Dr. Bertrand Huber, an Army Veteran, is the director of the PTSD Brain Bank at the VA Boston Healthcare System. His research focuses on the relationship between traumatic brain injury and neurodegenerative diseases, with a primary interest in how the brain clears damaged proteins after injury. Much of his current work centers on repetitive brain trauma and preventing the accumulation of tau, a critical protein that can choke off or disable neural pathways that control memory, judgement, and other areas of the thought process. He is also an assistant professor of neurology at Boston University. He served in the U.S. Army from 1989 to 1992 and received the Army Service Ribbon, the National Defense Service Medal, and the Overseas Service Ribbon, among other honors.

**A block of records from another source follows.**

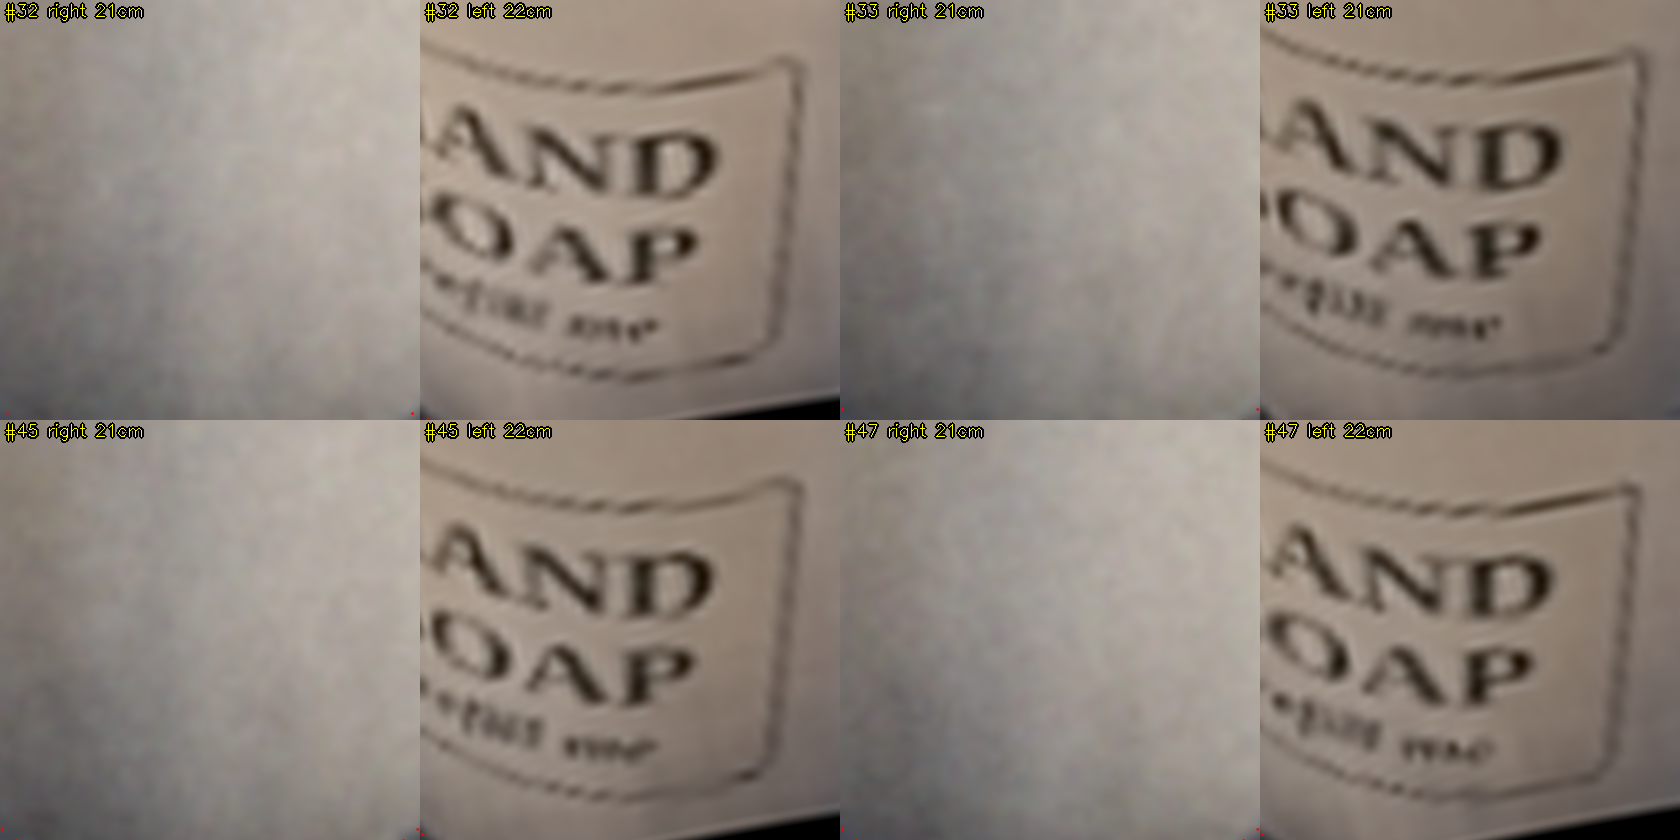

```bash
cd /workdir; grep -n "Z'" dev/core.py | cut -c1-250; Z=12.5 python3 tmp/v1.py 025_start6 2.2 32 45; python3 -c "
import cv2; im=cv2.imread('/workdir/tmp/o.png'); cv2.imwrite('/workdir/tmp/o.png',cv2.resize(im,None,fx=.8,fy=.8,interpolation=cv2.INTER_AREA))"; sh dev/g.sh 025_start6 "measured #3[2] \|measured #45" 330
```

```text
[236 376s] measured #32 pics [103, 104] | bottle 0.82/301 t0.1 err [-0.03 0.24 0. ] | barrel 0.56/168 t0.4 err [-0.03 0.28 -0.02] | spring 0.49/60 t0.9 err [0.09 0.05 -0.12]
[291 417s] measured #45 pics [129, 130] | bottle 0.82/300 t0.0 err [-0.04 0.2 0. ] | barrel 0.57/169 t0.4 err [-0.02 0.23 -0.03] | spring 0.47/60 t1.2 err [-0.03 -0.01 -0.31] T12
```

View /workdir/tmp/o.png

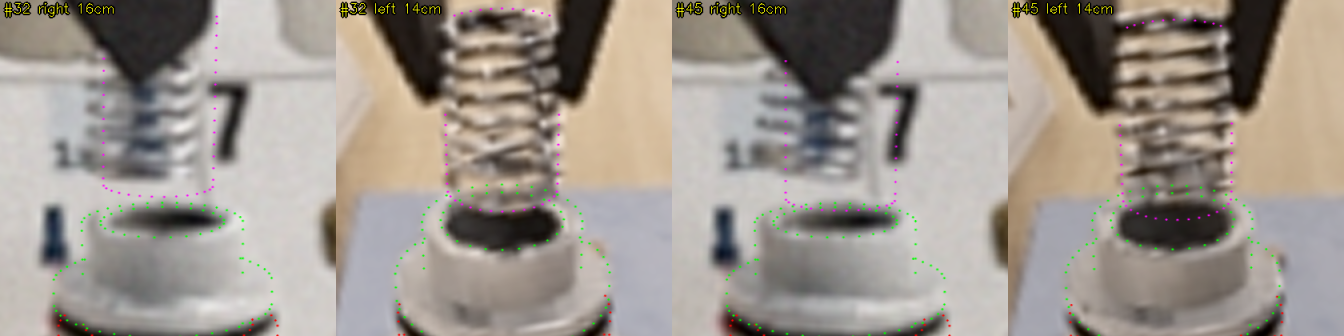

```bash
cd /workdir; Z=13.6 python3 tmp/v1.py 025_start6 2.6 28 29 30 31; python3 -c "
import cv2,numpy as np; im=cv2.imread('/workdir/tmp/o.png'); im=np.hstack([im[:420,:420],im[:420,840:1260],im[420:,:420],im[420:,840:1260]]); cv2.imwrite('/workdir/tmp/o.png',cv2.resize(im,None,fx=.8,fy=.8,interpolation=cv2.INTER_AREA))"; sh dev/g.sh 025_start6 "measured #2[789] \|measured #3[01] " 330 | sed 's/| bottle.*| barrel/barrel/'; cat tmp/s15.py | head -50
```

What motivated you to join the military?
Two main factors influenced my decision to join the military. The first was that I grew up during the Cold War, and it truly felt like nuclear war could happen at any time. I felt that joining the military was something I had to do to defend the country. Even though a person is inconsequential during a nuclear exchange, I felt that serving the country is an important act. I also joined the military because the United States opened its doors to my family after World War II. My great grandfather was killed in the Nazi concentration camps. While it’s not clear if it was because of his heritage or his refusal to work for the German war machine, he was eliminated. After the war, my grandmother immigrated to America. From an early age, I knew that I would join the military to do my part to prevent what happened in Germany from ever happening again. I felt that I would never be able to pay back what I had gained by being an American, but that I might at least be able to pay it forward to the next generation.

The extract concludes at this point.